А Черти решили поиграть в свои крестики-нолики.
Шахматы…
Или что там у них.
И много было в тот, четырнадцатый проклятый год, на электрических проводах ворон.
И за восемнадцать лет до того, в девяносто (таком-то), слишком (как показалось чертям), слишком много рождалось мальчиков.
А это плохая примета. Так говорят старушки.
И всем приходилось, волей-неволей, прощаться друг с другом.
И этому мальчику, и этой девочке тоже.
У автобуса она сказала ему: «До завтра, Алеша»
А он улыбнулся (хотя ему было очень страшно) и ответил: «До завтра, Катя»
И они не могли даже поцеловать друг друга. Это вышло бы стыдно, на глазах у родителей.
На глазах у родителей, а родителям тоже некуда было девать глаза.
Некуда девать людям глаза и слезы, когда они расстаются перед войной.
Черти имеют отвратительную привычку отбирать у людей самое важное - «Завтра».
У мальчика и девочки не было с собой, что подарить друг другу на память.
Но ведь память нельзя…. подарить.
И она достала из своего пакета пустую общую тетрадку (48 листов). И написала на первой странице - «До завтра».
И отдала ему.
А он наклонился и поднял из лужи «Десять копеек».

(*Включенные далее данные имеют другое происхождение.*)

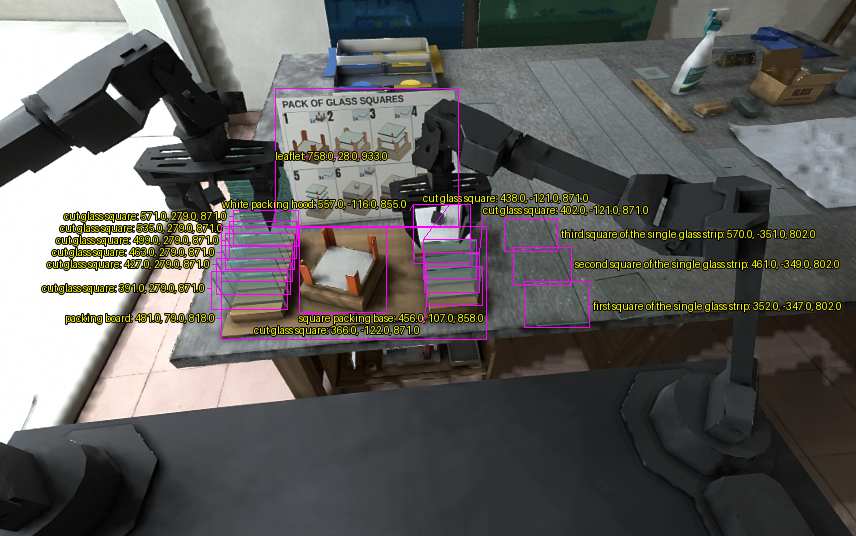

И всю войну эти «Десять копеек», повешенные на ниточке, касались оловянного бабушкиного крестика у нее на груди.
48 лет шла война.
48 листов тетради с надписью «До завтра» были исписаны красными чернилами. Других чернил не бывает на войне.

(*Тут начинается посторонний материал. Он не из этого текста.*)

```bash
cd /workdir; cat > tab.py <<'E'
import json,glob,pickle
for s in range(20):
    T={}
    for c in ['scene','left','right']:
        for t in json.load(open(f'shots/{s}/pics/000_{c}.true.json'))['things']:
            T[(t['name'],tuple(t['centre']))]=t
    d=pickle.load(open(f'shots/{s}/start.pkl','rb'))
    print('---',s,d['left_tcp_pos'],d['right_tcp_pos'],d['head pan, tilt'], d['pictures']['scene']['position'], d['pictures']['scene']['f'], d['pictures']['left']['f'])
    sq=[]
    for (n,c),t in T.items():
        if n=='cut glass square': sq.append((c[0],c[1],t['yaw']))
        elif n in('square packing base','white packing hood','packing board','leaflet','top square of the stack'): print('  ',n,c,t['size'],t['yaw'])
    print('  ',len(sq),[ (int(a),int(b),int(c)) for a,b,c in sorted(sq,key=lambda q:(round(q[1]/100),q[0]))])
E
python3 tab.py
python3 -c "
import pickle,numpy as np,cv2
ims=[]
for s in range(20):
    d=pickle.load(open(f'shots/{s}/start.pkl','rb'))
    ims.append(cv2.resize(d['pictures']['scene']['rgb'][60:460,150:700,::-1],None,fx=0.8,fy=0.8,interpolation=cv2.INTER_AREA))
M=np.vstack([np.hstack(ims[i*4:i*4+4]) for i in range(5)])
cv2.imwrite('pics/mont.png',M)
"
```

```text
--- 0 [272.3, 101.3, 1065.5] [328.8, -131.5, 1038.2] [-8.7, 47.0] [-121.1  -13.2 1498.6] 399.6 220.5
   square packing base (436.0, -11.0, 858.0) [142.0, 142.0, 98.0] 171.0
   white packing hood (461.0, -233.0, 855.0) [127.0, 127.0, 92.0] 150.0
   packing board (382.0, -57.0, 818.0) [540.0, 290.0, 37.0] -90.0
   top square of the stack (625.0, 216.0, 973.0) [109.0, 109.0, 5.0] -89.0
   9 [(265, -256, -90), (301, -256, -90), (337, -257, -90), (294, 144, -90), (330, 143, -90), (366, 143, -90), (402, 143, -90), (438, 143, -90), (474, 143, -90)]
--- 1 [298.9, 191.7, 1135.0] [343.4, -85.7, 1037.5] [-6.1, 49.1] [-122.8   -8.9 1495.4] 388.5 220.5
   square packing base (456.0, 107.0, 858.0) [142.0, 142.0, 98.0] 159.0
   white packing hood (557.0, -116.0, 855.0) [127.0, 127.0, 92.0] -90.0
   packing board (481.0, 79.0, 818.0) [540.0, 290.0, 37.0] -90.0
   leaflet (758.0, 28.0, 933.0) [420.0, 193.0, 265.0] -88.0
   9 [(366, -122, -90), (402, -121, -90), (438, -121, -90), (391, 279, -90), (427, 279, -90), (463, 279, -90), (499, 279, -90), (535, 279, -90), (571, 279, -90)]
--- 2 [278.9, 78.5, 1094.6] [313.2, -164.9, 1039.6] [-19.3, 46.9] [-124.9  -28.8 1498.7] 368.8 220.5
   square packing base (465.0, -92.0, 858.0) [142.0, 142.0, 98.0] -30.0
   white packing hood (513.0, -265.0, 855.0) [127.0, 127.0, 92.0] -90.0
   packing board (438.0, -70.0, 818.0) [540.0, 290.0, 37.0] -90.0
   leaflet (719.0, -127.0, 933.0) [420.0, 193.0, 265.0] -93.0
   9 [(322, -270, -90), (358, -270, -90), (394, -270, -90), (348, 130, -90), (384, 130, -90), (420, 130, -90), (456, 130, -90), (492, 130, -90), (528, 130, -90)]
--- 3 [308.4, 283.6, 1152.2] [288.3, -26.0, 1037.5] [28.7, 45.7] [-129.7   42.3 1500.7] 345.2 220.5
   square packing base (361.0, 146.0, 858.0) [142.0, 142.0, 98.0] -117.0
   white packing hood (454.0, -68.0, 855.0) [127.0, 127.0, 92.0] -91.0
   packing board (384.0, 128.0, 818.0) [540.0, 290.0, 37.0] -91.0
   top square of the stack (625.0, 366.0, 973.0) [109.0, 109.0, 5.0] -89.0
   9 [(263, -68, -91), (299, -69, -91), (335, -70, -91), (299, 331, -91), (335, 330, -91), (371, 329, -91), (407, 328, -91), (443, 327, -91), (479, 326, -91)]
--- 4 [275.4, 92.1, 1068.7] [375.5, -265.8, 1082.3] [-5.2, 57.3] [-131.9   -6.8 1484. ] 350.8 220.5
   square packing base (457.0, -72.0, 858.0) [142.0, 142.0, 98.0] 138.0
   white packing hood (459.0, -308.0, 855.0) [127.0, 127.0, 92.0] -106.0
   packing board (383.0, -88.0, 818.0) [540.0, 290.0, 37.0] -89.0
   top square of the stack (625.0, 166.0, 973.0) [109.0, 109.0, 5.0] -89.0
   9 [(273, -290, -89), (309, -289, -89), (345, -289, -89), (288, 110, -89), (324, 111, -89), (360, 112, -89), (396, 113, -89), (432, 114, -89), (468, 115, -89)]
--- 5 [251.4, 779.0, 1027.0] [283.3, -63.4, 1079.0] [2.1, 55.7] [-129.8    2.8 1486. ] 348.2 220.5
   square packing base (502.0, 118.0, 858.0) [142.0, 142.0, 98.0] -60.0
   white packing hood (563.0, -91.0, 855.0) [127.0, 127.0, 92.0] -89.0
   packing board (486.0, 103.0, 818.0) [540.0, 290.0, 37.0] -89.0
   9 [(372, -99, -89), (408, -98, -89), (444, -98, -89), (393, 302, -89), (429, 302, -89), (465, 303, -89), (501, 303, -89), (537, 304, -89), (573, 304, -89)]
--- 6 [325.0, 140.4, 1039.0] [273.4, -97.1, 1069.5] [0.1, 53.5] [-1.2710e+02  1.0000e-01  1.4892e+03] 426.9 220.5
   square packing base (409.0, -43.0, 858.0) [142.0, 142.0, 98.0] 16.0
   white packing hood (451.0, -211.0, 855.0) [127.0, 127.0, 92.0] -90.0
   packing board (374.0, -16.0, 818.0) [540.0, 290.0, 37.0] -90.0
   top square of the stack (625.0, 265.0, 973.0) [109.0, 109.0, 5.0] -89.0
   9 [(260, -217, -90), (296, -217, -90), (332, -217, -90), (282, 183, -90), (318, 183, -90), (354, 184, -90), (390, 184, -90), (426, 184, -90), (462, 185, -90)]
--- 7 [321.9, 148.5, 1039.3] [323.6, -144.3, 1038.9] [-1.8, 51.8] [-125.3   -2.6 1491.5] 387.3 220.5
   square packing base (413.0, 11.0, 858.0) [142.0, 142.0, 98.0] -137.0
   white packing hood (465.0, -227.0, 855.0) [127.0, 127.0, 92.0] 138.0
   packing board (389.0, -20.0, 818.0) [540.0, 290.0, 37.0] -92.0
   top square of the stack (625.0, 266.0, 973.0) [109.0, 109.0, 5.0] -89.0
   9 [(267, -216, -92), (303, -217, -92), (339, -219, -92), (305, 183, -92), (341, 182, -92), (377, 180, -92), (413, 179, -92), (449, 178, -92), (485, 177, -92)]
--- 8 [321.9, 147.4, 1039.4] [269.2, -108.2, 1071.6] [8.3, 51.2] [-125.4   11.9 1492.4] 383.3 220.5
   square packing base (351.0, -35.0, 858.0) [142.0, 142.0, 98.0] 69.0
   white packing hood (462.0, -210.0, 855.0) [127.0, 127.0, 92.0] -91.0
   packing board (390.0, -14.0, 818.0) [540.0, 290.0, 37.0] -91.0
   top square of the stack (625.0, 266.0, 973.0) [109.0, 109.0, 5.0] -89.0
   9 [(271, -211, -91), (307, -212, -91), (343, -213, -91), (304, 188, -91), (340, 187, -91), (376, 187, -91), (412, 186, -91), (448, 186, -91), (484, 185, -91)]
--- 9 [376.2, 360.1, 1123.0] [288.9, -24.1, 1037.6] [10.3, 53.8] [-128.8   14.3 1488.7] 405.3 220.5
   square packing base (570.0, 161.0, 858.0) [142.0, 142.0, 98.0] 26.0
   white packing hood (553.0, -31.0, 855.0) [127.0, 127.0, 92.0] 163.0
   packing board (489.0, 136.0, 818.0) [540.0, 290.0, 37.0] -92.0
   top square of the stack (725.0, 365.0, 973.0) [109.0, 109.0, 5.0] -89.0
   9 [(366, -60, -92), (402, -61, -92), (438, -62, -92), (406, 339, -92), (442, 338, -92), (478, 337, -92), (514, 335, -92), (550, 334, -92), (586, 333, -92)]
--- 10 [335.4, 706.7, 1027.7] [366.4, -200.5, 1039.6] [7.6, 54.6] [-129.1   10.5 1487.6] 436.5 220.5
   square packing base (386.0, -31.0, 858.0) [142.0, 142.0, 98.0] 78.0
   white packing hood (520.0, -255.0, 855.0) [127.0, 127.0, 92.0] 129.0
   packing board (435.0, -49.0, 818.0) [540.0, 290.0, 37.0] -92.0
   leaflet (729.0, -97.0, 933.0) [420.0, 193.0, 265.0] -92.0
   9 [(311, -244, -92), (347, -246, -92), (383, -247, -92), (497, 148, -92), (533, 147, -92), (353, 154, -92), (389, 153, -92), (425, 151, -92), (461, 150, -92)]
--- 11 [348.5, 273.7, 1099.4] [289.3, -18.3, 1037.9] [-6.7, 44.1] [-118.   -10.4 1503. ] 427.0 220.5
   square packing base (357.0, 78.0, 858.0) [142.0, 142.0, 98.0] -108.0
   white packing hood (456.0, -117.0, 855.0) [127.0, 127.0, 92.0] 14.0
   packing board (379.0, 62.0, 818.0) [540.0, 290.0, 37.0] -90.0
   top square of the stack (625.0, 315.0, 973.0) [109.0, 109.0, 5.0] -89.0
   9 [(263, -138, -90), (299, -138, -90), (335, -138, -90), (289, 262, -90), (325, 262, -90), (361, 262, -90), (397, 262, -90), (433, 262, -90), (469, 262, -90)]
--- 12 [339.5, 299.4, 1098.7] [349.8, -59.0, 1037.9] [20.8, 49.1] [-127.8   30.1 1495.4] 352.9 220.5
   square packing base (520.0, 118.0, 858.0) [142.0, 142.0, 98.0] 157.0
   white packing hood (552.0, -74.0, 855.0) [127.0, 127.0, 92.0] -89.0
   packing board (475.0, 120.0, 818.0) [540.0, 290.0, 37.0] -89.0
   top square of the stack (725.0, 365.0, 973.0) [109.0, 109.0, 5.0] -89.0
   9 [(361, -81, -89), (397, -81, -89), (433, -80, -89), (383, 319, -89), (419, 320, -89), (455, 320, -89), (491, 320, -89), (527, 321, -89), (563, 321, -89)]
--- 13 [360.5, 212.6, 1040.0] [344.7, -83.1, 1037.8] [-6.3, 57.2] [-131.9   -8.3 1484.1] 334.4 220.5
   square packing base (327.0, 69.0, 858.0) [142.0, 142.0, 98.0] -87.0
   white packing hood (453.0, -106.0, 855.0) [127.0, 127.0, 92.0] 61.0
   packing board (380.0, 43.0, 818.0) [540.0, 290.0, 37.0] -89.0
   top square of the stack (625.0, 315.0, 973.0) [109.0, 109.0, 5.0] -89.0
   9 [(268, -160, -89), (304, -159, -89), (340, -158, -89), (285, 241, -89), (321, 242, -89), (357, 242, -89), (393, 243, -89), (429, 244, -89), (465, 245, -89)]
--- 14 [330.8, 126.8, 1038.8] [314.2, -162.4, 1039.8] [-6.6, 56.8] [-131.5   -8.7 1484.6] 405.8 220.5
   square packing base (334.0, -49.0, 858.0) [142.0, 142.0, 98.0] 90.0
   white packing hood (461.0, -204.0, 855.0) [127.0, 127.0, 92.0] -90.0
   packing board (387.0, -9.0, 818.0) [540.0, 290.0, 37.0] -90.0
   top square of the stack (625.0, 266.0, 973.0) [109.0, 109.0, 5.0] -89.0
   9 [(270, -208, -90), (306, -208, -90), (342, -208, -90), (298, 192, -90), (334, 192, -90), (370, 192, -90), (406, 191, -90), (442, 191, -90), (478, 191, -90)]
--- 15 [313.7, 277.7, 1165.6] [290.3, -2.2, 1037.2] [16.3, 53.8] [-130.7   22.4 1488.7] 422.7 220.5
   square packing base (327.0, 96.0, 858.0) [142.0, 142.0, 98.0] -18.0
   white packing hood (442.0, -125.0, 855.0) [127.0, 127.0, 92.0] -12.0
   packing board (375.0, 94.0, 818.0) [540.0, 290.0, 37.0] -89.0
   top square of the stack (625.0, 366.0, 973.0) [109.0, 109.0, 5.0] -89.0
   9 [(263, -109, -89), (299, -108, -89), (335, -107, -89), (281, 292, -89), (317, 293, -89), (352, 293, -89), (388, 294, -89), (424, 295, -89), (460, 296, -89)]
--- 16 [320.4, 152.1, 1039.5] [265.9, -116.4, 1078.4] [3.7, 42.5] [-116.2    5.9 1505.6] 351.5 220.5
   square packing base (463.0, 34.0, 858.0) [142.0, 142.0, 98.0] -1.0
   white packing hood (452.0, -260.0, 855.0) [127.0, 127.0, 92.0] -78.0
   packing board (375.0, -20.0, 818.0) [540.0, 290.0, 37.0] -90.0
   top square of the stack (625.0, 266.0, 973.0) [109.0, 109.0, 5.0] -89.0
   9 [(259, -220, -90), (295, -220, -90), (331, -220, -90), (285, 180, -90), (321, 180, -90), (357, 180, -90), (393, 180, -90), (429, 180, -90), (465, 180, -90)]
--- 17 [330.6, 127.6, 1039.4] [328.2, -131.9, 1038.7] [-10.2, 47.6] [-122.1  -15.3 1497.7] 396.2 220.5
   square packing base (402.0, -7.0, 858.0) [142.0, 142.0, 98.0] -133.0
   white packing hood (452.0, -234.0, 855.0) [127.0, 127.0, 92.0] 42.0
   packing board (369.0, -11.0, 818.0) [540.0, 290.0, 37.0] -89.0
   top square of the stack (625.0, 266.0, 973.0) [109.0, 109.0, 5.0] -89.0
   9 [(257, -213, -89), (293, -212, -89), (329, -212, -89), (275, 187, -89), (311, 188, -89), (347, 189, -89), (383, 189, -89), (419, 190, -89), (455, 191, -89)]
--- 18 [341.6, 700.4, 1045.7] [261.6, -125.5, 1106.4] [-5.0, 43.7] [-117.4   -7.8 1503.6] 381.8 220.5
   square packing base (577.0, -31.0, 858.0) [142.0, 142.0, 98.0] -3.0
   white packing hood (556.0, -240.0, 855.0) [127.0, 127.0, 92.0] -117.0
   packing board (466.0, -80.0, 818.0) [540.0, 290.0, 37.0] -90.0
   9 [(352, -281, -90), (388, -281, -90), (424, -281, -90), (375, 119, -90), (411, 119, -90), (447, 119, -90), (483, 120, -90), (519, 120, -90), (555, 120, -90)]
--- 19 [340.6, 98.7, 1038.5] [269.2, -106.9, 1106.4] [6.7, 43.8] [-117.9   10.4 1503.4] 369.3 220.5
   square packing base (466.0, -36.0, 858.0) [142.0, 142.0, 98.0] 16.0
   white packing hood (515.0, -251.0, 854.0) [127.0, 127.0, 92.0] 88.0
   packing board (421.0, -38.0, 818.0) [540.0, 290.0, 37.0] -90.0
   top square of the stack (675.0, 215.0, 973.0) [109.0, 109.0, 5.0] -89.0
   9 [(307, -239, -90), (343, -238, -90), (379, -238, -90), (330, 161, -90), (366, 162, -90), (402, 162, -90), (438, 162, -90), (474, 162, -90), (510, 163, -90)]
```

Не приходили письма. Приходили только повестки и извещения. Молчали телефонные линии.
Шла война.
Война до победного конца. До победного конца с каждой стороны от котла.
Когда крестики с ноликами вычеркнуты одинаково. А поля выкошены подчистую.
Выли люди. Выли сирены. Собаки. Вороны кружили над крышами. Над черными огнями.
Били колокола.
Отцы хранили молчание.
Матери хранили надежду.
Хоронили молодых и старух.
Царапали землю мертвые пальцы.
Плевали в снег.
Плевали кровью.
Плевали, не дождавшись,
в вечный огонь.
Плевали в звезды.
Завтра не наступало.
Все тянулся и тянулся один-единственный день.
Но на сорок восьмой странице, только мальчик подумал, что ему больше негде писать о войне…
Война кончилась.
И он вернулся.
Поднялся по лестнице на четвертый этаж, где балконы выходят на 833 школу. И позвонил.
Открыла Катя.
Алеша положил исписанную тетрадку на подзеркальник.
В обложке была дырка от пули.
Пуля застряла в страницах.
(все-таки 48 листов надежды)
А черти уже снова поднимали трубки, чтобы позвонить друг другу.